I ORIGINS "Hey, great job buying that stupid bunny. We still can't afford a whiteboard, by the way."

EVERY MOVIE I've seen with Brit Marling (The East, Sound of My Voice) has had the strangest mix of cheese and spiritual shenanigans—and yet, against all odds, they've been compelling in their lo-fi earnestness. Is she the reason this bizarre mélange kinda works? The newest Marling entry is I Origins, director Mike Cahill's film that, with mixed results, explores one scientist's beliefs.

Ian (Michael Pitt) is a biologist studying the evolution of the human eye (get it? eye origins? hyuk, hyuk). At a party, he hooks up with, and then loses, really hot Sofi (Astrid Bergès-Frisbey). He eventually tracks her down, because, oh look, she's staring at him from a billboard! (She's an eyeball model. Which is a job, apparently.) This is where I Origins goes into full science-vs.-spirituality mode, with Ian blathering on about microscopes and Sofi repping for the woo-woo faction. Despite their philosophical differences, their love affair is hot 'n' heavy—until Ian and his lab assistant (Marling) make a huge scientific discovery and the honeymoon comes to an abrupt end.
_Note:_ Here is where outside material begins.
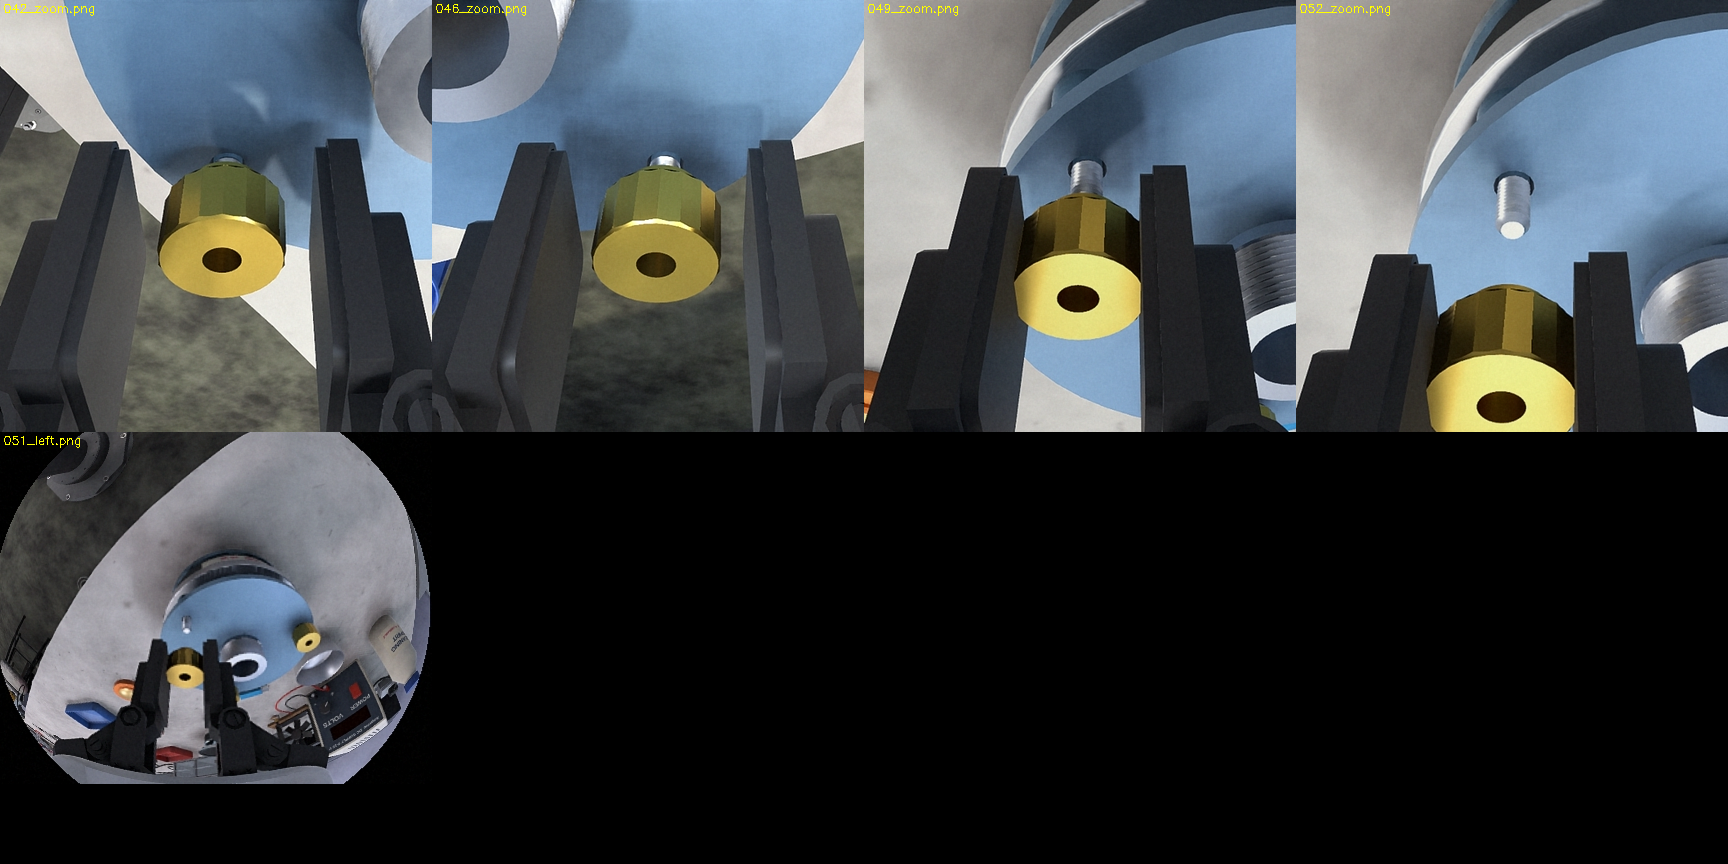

Flash forward eight years and I Origins takes another turn, with the scientists making another revolutionary discovery—let's just say that iris recognition technology starts factoring into the debate over god's existence. Yes, things get that cringe-y and goofy, but still, somehow—despite the corny twists, soft-focused love story, and ridiculous spiritual whizbangery—I Origins is not strictly terrible... a fact that's just as ludicrous as its storyline.